Остановившись только на самом верху, представляющим собой квадратную обзорную площадку, по центру которой был установлен дубовый столб с вырубленными в нём дуплами, в которых дневали совы, я упёрся обеими руками в защитную преграду и врезался взглядом в границу леса, над которой уже угрожающе бурлили чёрные тучи – отец сейчас там, но я почти не беспокоюсь за него, потому что он не впервые встречает бурю в лесу, и всё же, лучше бы он сейчас был дома, рядом с нами.

Чёрные тучи набегали с севера, но порывистый ветер был на удивление тёплым. Совсем рядом раздался первый раскат грома, и я посмотрел на Ратибора, чтобы узнать, не боится ли он, как вдруг, вглядываясь вдаль, брат заговорил:

– Однажды я уйду из Замка. Буду жить в таких дальних землях, о которых тут и не слыхивали. И у меня будет самая красивая среди всех красавиц жена, и мы будем жить счастливо: так, как сами будем хотеть, а не по правилам, которые нам кто‑то продиктует. Да, так и будет.

– А как же наша семья?

– Я буду слать тебе совиные письма.

– А вдруг я сам уйду отсюда?

Брат вдруг встрепенулся и сразу же снизу вверх заглянул в мои глаза:

– Ты что же, тоже хочешь уйти?

– Я ещё не знаю, – я отвёл взгляд. – За Полелей ведь кто‑то должен присматривать.

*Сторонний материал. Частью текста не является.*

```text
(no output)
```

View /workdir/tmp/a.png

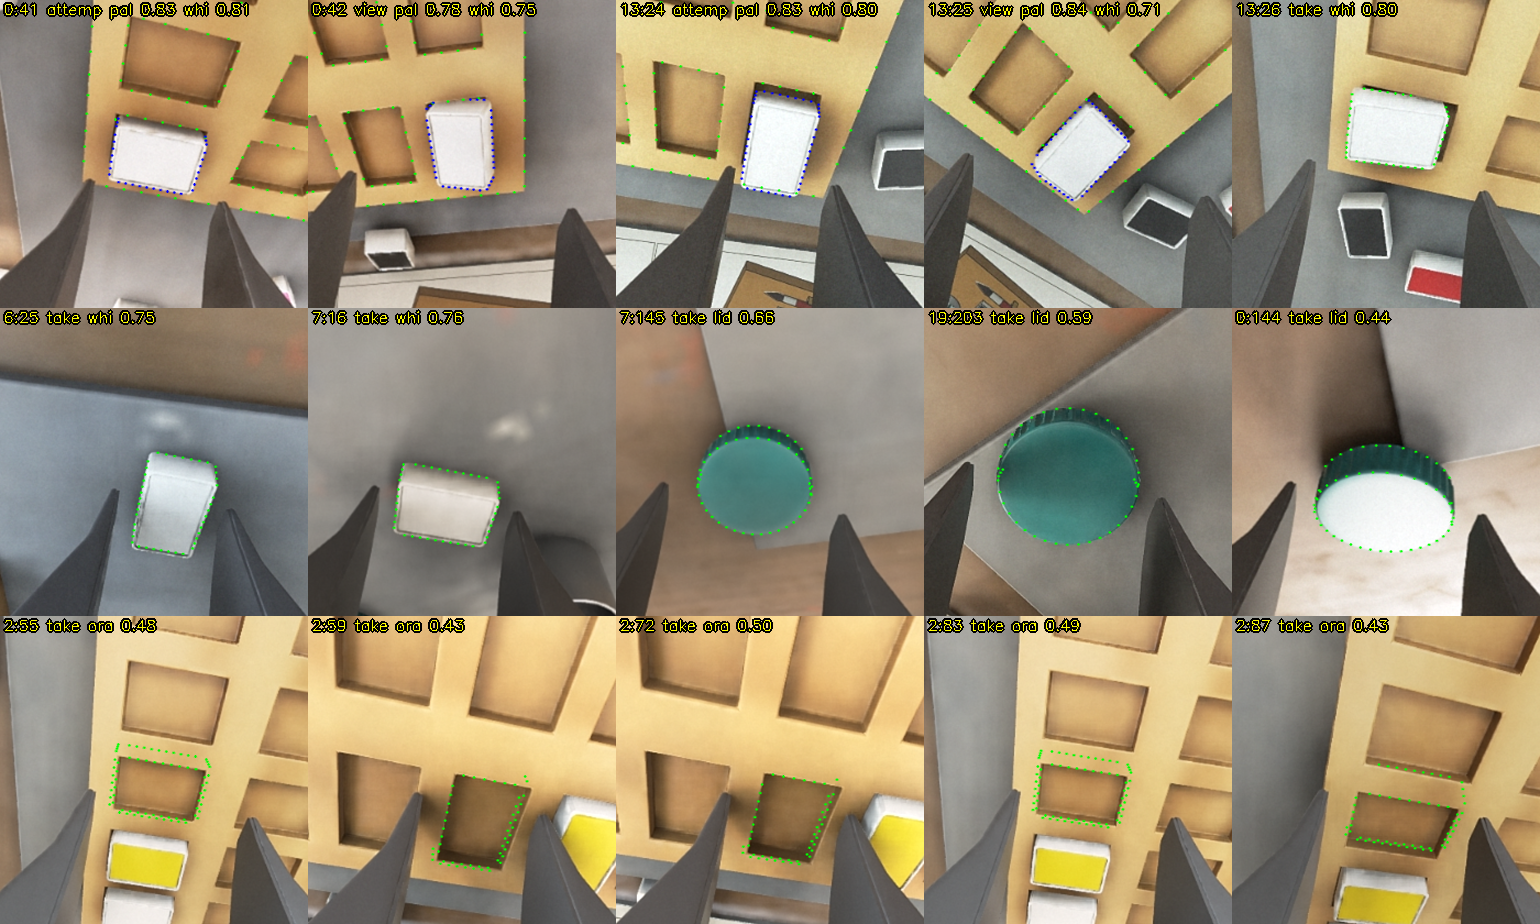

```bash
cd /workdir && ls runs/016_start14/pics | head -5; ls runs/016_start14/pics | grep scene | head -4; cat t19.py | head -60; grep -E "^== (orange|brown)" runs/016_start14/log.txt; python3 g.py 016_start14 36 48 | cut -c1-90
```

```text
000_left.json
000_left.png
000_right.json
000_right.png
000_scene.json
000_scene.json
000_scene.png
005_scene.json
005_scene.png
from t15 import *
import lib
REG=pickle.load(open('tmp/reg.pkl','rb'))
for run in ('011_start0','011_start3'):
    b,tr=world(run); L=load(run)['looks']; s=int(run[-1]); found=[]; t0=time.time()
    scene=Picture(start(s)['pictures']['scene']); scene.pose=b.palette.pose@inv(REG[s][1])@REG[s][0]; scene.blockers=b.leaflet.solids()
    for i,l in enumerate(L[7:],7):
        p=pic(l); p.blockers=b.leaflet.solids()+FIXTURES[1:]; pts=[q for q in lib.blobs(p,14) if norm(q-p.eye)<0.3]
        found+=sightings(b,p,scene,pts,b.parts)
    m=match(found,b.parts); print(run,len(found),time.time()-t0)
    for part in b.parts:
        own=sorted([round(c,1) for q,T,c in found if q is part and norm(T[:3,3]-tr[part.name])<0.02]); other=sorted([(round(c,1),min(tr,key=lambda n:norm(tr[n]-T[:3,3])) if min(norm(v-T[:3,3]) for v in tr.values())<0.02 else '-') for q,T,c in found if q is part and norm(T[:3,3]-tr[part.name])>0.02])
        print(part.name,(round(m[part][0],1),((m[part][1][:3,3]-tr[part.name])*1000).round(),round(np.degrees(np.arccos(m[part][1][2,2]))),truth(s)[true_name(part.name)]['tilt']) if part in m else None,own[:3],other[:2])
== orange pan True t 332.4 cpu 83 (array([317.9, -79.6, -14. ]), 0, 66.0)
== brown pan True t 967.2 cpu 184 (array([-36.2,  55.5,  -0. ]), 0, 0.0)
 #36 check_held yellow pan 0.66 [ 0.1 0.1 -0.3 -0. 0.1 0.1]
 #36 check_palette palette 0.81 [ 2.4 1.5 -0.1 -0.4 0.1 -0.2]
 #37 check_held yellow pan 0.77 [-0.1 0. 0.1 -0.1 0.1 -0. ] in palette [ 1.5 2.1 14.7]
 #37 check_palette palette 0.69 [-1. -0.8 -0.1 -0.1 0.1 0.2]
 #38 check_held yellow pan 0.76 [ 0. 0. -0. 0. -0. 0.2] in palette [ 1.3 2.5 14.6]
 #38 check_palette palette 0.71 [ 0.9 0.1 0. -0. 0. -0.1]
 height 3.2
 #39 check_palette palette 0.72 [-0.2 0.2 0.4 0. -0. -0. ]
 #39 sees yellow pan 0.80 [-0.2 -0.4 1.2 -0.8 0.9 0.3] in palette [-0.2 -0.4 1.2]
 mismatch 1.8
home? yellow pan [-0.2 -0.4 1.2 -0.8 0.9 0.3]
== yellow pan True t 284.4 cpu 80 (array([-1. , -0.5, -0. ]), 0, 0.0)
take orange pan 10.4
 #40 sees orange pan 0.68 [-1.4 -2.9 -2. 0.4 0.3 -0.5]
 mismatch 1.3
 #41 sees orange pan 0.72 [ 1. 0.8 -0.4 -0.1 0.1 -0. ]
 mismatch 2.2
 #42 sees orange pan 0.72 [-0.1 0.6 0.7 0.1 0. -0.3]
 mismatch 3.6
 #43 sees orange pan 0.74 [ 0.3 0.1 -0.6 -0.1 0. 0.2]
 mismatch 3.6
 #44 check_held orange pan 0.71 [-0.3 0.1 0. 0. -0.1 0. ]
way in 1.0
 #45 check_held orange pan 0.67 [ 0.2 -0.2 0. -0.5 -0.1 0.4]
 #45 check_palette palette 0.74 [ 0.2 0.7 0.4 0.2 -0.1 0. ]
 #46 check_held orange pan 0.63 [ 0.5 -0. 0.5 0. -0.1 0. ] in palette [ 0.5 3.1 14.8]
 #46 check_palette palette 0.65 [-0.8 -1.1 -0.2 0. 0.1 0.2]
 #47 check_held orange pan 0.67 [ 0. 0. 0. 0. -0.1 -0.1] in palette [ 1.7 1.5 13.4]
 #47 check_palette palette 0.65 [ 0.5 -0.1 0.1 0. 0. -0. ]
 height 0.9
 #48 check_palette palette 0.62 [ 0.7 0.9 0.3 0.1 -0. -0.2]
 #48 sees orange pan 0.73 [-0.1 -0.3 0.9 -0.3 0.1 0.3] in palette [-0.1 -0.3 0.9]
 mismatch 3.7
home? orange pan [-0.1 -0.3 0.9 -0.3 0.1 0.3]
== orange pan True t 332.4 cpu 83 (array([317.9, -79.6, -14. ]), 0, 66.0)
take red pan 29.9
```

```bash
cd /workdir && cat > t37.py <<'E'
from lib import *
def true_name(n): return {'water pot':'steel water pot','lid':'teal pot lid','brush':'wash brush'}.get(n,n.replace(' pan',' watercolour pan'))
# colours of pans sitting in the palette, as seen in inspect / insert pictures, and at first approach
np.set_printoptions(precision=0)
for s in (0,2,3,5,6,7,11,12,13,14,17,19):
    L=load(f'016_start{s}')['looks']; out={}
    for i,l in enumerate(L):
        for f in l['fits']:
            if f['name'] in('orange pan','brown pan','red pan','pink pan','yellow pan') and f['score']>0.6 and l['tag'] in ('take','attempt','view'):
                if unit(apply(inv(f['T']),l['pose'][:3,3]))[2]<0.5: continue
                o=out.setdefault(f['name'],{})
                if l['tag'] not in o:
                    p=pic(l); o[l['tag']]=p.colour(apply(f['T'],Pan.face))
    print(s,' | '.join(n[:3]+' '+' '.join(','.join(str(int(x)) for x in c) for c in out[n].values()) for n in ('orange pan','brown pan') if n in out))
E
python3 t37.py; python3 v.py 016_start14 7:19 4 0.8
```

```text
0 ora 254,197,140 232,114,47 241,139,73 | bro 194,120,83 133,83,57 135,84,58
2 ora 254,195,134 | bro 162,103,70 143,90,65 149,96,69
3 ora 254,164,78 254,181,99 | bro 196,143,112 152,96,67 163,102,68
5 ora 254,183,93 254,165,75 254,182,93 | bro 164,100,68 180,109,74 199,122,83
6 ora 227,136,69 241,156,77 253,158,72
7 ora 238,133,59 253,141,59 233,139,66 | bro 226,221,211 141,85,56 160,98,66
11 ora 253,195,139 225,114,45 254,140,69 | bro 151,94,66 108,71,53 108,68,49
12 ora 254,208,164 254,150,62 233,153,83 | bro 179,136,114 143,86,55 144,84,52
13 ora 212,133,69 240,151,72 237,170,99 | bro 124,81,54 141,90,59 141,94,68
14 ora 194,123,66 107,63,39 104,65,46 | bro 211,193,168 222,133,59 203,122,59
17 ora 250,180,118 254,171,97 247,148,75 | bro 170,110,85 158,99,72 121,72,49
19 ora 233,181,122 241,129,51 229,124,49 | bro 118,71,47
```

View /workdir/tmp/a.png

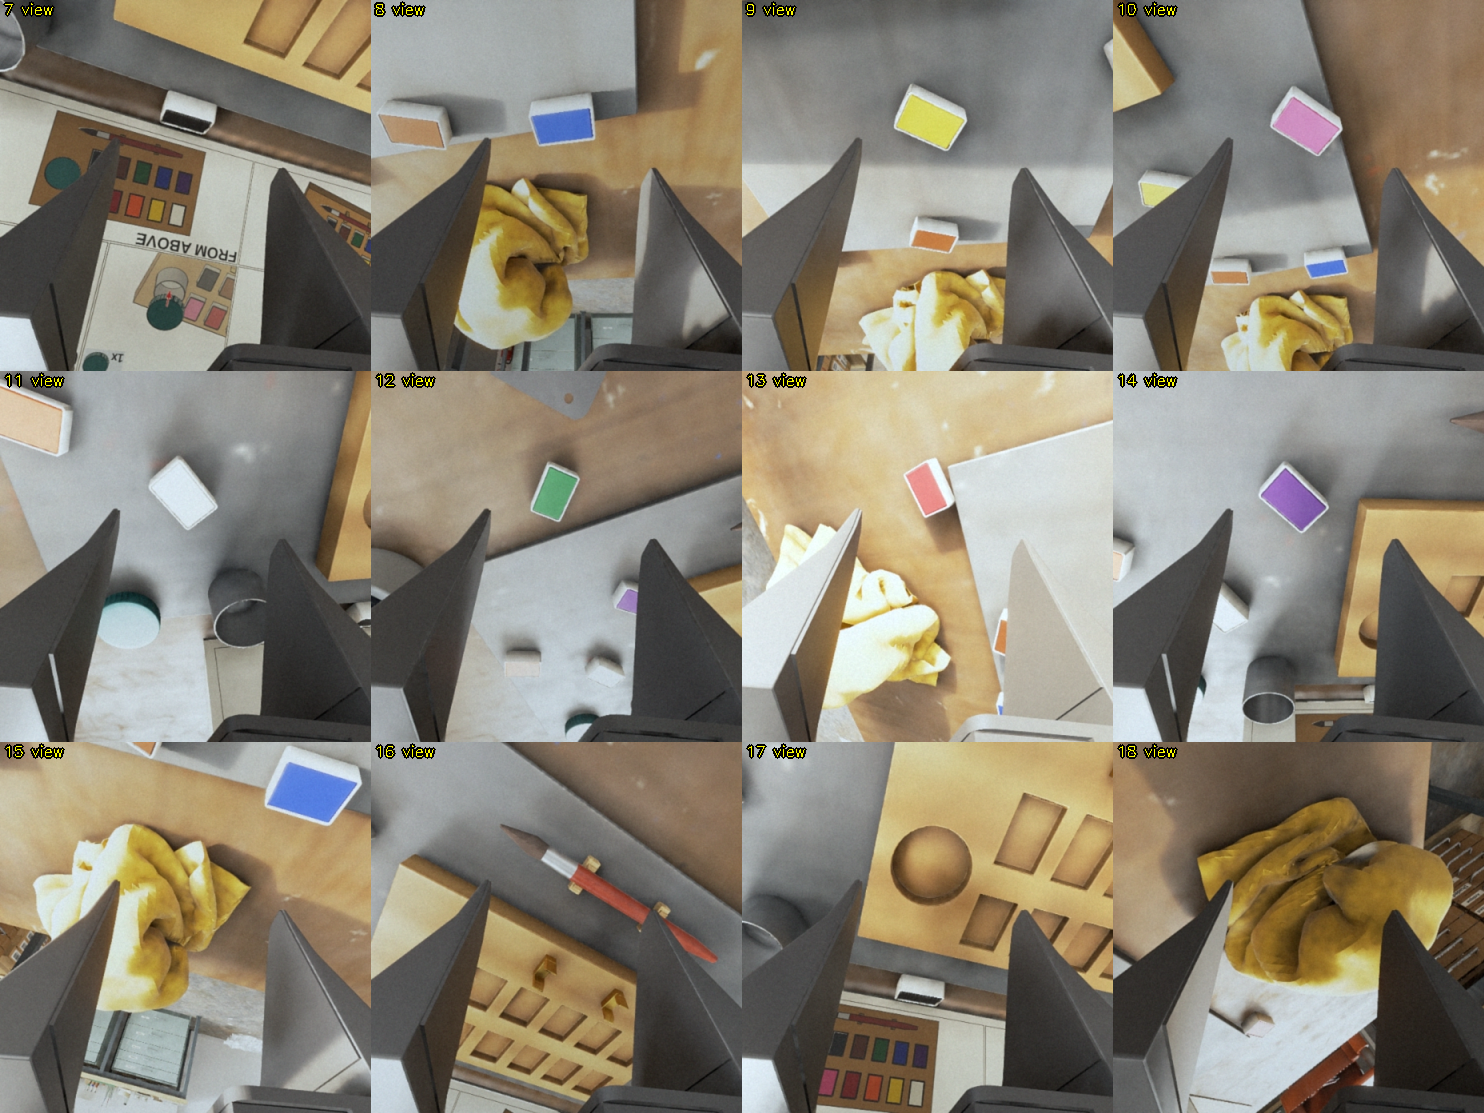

– Полеля рано или поздно выйдет замуж…

– Да за кого она выйдет замуж?! – неожиданно для себя вспылил я и, заметив это, сразу же взял себя в руки и продолжил говорить уже более спокойным тоном: – Ты видел здешних мальчишек? Красавцы, да и только. Сплошные Онагосты…

– Есть Громобой.

– Исключение из правил.

– Так может за него и пойдёт замуж‑то…

– Было бы неплохо, – вдруг призадумался я, впрочем, нахмурившись ещё сильнее, потому как всё‑таки не хотел, чтобы мой лучший друг и вдруг стал женихом моей сестрицы.

– Он ведь сам сказал, что взял бы в жёны самую ласковую, – тем временем не унимался Ратибор, – а наша Полелька очень ласковая.

Против этого факта мне нечего было поставить:

– Это точно. Как мама.

Помолчав немного, брат спросил неожиданное:

– Ты её помнишь?

Я непроизвольно нахмурился ещё сильнее:

– Лицо забыл. Только смутный образ и как будто голос припоминаю. А ты? – я посмотрел на брата в упор, и на сей раз он отвёл взгляд.

– Помню, что у неё были длинные волосы и такой голос, от которого перед сном становилось тепло на душе… Помню, как она пела колыбельные песенки. И ещё… Запомнилось, как я гладил её живот, в котором была Полеля. И больше ничего не помню.

Мы замолкли на целую минуту. И снова молчание оборвал Ратибор:

– И отца с дедом заберём, когда будем уходить, и Полелю тоже не оставим никакому мужу. Решено.

Пока Ратибор устанавливал для себя важное решение, я задумался о другом: почему это нам хочется уйти отсюда, если здесь наш дом, почему при этом мы хотим увести отсюда всю нашу семью и когда именно в наших детских душах зародилось это странное желание?